Así, la Universidad triste —convocando a Javier Agüero Águila— sin libros es el templo de la amnesia. Ello se ha decretado por decisión administrativa. Un acto de gestión pública. Esto es lo verdaderamente pavoroso: que la muerte del pensamiento sea una cuestión de trámite.

La Universidad, que ya había expulsado el libro, descubre ahora que esa expulsión fue apenas el prólogo de algo más trágico (palabra justa): la posibilidad técnica de reemplazar la lectura, la interpretación, el pensamiento mismo, por su simulacro algorítmico. Y con esto, mutatis mutandis, algo se cierra, sin hacer ruido, como quien abandona una habitación sabiendo que no volverá.

En efecto, lo que ocurre es esto: la experiencia íntima de la lectura, esa experiencia íntima, le interesa muy poco a la catedra. ¿Y por qué? Porque no hay manera. No hay sistema, no hay puntuación que la capture. Si la lectura es acto autónomo, si la experiencia es individual e íntima, entonces: todo comentario es válido. Toda reticencia es justa.

Pero entonces, precisamente entonces, ocurre lo que la escuela no puede soportar: no hay manera de evaluar la calidad de la experiencia. No hay jerarquía posible del conocimiento adquirido. Y esto —para la escuela, para su esquema rígido, para su orden meritocrático— es una catástrofe.

Lo que ocurre es esto, la experiencia íntima de la escritura, esa experiencia tan preciosa, tan singular, tan intransferible, le interesa poco al college de turno. Casi nada.

¿Y por qué habría de interesarle si no hay manera de capturarla en un número? Si no se deja puntuar, calificar, ordenar en una escala. Pero precisamente esto es lo que el aula no puede tolerar: que no haya jerarquía, que no haya medida, que no haya manera de distinguir al que realmente escribió del que fingió escribir. Una catástrofe, para su rígido esquema meritocrático.

Por fin, el intelectual de Tréveris sostenía (et dixit) que bajo el despliegue de las fuerzas productivas todo debe ceder.
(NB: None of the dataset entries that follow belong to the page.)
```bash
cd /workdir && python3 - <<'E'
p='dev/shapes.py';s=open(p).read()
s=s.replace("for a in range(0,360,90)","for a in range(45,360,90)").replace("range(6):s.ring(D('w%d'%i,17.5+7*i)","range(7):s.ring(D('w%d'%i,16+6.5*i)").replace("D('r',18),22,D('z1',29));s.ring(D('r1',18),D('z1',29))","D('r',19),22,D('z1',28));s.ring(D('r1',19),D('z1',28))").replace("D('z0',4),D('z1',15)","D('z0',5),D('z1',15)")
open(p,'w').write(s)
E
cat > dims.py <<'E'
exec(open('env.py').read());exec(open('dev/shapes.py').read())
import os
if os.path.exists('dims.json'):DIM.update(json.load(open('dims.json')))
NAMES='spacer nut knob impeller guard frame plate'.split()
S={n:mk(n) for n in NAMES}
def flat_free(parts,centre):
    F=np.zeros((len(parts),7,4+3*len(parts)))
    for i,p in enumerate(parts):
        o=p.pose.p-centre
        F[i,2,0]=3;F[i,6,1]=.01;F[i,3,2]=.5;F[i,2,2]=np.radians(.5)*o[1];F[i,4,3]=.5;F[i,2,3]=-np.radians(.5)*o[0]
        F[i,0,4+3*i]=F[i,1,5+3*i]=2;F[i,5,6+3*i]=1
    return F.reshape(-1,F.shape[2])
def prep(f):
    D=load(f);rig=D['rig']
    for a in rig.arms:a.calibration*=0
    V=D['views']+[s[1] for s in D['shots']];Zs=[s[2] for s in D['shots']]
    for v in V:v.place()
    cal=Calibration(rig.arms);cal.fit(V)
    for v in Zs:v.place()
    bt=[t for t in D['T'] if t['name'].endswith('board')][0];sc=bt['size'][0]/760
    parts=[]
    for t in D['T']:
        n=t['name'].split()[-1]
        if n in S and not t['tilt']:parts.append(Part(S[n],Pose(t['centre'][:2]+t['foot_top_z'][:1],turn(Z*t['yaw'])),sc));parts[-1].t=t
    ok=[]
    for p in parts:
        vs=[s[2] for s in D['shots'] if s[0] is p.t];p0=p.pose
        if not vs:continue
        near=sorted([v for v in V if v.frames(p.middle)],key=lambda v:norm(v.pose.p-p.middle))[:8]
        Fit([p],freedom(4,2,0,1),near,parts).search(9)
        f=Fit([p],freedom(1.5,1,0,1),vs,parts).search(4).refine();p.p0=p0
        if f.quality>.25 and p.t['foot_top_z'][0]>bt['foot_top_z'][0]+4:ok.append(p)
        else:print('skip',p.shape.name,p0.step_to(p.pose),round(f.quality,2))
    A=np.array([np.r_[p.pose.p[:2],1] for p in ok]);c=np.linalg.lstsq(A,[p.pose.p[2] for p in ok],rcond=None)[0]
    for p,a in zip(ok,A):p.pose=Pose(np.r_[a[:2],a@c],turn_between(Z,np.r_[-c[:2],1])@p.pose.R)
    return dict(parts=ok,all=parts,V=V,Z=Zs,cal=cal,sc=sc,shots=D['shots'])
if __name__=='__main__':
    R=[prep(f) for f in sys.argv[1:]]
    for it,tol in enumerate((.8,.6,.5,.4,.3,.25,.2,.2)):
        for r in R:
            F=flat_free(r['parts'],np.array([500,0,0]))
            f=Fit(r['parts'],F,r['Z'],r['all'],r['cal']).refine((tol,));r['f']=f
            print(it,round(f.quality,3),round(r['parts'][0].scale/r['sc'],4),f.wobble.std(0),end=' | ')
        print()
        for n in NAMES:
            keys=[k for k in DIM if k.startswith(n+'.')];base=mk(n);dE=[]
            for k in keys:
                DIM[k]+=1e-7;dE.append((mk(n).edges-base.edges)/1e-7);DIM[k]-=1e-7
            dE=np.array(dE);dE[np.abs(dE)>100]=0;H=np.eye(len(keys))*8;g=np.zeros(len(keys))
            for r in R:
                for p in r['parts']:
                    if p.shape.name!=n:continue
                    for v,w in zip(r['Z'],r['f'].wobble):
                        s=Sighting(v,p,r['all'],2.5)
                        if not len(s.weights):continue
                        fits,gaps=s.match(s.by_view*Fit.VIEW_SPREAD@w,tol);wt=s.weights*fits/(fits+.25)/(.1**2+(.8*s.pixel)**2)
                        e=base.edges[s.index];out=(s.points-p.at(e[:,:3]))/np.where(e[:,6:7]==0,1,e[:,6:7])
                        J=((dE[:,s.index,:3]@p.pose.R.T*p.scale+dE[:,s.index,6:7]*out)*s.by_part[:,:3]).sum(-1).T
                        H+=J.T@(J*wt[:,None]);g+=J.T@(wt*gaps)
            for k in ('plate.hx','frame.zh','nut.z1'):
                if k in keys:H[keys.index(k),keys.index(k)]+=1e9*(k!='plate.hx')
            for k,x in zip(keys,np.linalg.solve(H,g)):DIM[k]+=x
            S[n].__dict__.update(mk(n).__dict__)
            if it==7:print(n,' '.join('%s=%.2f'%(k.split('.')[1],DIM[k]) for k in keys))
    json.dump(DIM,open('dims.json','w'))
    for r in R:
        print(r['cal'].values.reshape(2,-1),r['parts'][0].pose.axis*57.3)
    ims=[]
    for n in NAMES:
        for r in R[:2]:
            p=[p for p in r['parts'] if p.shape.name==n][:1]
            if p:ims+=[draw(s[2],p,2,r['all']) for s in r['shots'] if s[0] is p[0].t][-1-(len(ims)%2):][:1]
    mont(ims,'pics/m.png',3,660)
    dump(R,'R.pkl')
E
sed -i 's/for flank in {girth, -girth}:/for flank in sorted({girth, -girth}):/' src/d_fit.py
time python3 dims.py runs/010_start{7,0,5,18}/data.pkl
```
Todo debe convertirse en función, en utilidad, en mercancía. Y ahora precisamente, cuando ese despliegue ha alcanzado su paroxismo, comprendemos al fin qué quería decir Marx.

Porque la IA no viene a resolver un problema. Viene a consumar una lógica. A llevar a término lo que el capital siempre quiso: que no haya nada que no pueda ser producido más eficientemente, más rápidamente, sin la intervención de esa anomalía llamada artista.

El pintor, el poeta, el escritor, fueron seres que insistían en lo inútil, en lo singular, en lo que no se deja estandarizar, resultan ser, finalmente, ineficiencias del sistema. Obstáculos.

Y he aquí la ironía: Marx pensaba que la abundancia material, que el dominio de las fuerzas productivas liberaría al hombre para la creación, para el ocio creador. Pero lo que la IA revela es que no hay tal liberación. Lo que hay es perfectamente lo contrario: la lógica productiva ha colonizado el acto mismo de crear.

Porque un algoritmo puede pintar. Puede escribir y componer. Y lo hace sin resistencia, sin la obstinación romántica (lira) del artista que insiste en que su experiencia, su visión singular, importa. Sin esos molestos caprichos del ego, sin ese cansador apego a lo «propio».

Y aquí está la verdadera catástrofe —no en que la máquina pueda hacer lo que hacen los artistas, sino en que haya dejado de haber razón alguna para que alguien quiera ser artista—. Para que alguien prefiera la incertidumbre al algoritmo.

El despliegue de las fuerzas productivas no promete abundancia. Promete un mundo en el que ciertas formas de vida —formas que nunca fueron productivas, que nunca lo serán— simplemente cesan de ser necesarias. Y esto, por reductio ad absurdum, es precisamente lo que la lógica del capital siempre quiso decir.

Tal vez Marx no contaba con esto. O quizá, si fuese honesto, siempre lo supo.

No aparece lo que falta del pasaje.